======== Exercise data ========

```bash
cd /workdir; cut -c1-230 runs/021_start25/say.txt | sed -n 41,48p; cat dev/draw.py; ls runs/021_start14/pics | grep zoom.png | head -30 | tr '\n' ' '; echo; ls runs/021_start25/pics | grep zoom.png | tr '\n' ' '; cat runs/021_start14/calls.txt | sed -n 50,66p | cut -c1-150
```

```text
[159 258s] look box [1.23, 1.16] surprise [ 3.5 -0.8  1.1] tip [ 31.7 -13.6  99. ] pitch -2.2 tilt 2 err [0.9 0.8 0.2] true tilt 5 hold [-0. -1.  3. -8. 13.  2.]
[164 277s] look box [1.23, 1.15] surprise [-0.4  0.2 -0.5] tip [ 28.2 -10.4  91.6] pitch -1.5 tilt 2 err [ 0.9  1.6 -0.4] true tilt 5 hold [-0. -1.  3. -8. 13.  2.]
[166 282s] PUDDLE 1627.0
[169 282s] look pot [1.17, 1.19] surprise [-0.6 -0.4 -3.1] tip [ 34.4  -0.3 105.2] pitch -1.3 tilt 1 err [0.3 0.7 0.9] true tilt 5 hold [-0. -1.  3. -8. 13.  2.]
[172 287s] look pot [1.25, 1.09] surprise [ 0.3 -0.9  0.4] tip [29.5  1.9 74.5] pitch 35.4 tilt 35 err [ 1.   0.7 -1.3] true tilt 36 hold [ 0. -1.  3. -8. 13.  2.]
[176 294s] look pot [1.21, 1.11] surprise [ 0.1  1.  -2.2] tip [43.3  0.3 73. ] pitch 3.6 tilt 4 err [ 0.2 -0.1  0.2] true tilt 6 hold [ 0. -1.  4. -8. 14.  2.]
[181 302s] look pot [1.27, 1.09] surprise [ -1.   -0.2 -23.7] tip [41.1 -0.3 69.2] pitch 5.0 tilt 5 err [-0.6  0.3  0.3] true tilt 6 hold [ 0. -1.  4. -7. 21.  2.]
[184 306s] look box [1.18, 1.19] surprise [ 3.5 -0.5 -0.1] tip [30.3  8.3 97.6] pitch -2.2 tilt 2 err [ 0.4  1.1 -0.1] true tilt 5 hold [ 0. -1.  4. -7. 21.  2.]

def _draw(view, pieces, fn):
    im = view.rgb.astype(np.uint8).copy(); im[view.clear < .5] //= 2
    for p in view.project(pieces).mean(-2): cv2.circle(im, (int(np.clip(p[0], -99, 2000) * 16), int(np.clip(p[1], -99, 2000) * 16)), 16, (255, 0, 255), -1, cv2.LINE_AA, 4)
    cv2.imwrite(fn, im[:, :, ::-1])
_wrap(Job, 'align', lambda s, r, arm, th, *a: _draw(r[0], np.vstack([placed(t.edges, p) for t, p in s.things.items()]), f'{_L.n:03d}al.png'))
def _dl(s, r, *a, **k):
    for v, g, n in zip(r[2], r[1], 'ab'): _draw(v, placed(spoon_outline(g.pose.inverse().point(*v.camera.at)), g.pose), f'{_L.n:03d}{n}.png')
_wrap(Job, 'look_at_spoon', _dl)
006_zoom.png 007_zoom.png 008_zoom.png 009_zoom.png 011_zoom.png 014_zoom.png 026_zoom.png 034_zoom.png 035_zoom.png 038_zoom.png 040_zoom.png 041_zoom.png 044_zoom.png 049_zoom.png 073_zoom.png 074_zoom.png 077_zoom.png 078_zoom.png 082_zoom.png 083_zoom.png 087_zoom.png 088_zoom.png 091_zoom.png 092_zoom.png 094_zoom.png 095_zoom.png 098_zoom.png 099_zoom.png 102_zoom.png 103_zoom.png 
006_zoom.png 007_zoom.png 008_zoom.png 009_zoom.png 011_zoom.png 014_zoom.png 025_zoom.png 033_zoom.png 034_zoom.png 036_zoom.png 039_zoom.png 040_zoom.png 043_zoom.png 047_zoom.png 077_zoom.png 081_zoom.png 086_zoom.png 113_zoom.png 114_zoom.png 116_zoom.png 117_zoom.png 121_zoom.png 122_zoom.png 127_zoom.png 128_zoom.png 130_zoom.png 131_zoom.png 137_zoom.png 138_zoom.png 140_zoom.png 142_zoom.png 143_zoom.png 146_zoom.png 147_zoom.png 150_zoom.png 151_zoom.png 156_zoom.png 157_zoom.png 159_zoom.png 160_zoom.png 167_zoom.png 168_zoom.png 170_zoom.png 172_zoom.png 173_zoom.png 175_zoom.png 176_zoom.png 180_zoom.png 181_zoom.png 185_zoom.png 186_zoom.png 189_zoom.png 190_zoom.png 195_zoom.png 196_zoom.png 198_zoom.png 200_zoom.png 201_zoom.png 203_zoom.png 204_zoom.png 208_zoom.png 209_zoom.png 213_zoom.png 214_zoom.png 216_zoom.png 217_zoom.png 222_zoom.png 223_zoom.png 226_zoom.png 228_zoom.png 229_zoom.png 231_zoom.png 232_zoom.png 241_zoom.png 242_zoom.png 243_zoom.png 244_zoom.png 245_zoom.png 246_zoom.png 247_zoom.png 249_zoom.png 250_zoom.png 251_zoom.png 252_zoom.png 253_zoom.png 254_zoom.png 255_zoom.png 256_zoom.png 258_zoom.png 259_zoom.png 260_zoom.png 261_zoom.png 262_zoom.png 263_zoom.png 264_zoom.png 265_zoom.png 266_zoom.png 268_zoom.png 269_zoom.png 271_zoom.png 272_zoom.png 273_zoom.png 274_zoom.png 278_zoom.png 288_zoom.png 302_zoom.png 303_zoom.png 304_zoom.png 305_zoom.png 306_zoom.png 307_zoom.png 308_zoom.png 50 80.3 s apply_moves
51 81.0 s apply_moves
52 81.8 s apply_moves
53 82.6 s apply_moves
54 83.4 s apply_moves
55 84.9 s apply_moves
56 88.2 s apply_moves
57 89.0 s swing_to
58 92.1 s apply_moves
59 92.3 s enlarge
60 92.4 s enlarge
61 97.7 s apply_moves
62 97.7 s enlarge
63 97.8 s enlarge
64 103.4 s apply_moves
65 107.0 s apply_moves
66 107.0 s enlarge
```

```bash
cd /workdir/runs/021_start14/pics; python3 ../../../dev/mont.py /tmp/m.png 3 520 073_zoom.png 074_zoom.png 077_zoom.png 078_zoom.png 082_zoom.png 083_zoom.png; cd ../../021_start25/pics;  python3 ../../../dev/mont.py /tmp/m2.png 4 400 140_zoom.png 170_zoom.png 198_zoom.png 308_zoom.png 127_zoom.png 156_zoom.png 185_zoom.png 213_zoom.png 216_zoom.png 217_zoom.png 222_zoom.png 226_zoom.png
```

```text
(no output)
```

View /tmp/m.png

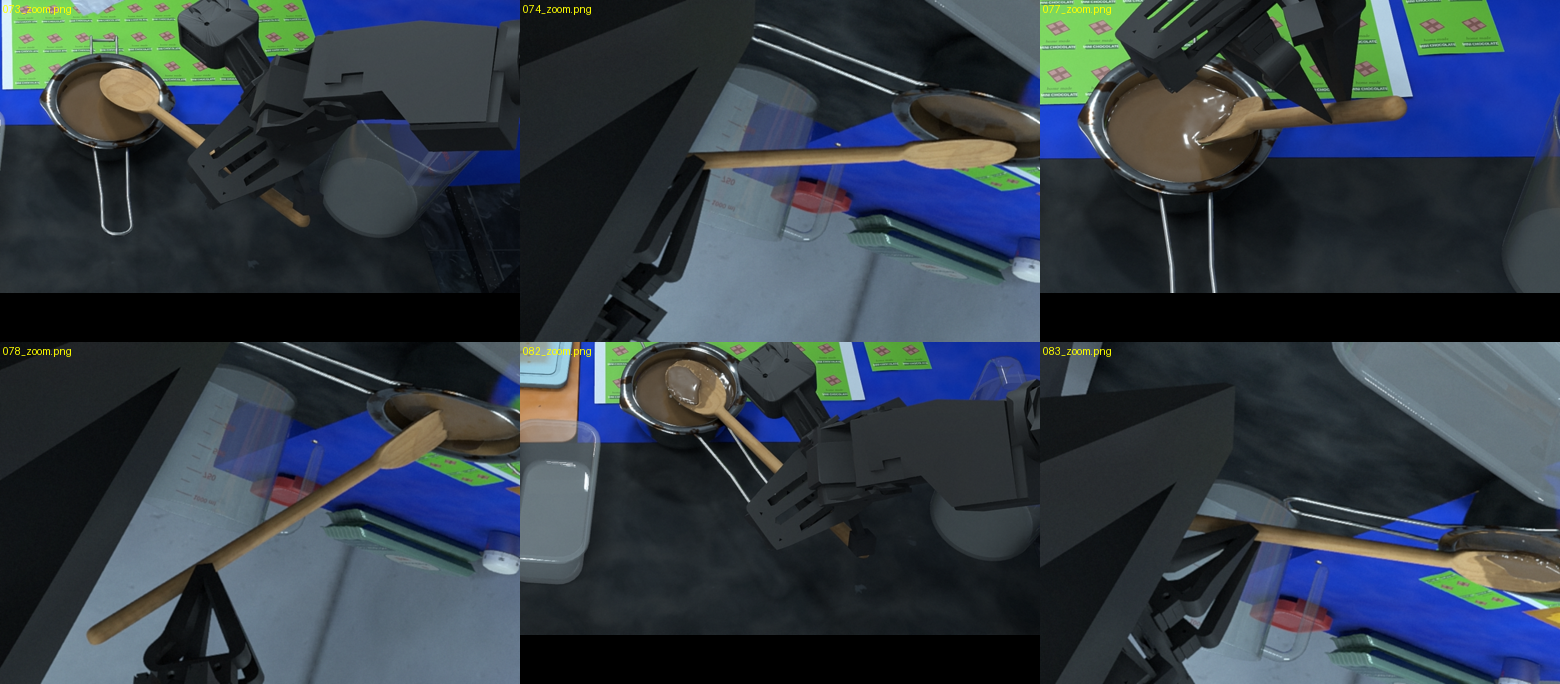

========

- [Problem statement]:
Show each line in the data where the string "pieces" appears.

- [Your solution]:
def _draw(view, pieces, fn):
    for p in view.project(pieces).mean(-2): cv2.circle(im, (int(np.clip(p[0], -99, 2000) * 16), int(np.clip(p[1], -99, 2000) * 16)), 16, (255, 0, 255), -1, cv2.LINE_AA, 4)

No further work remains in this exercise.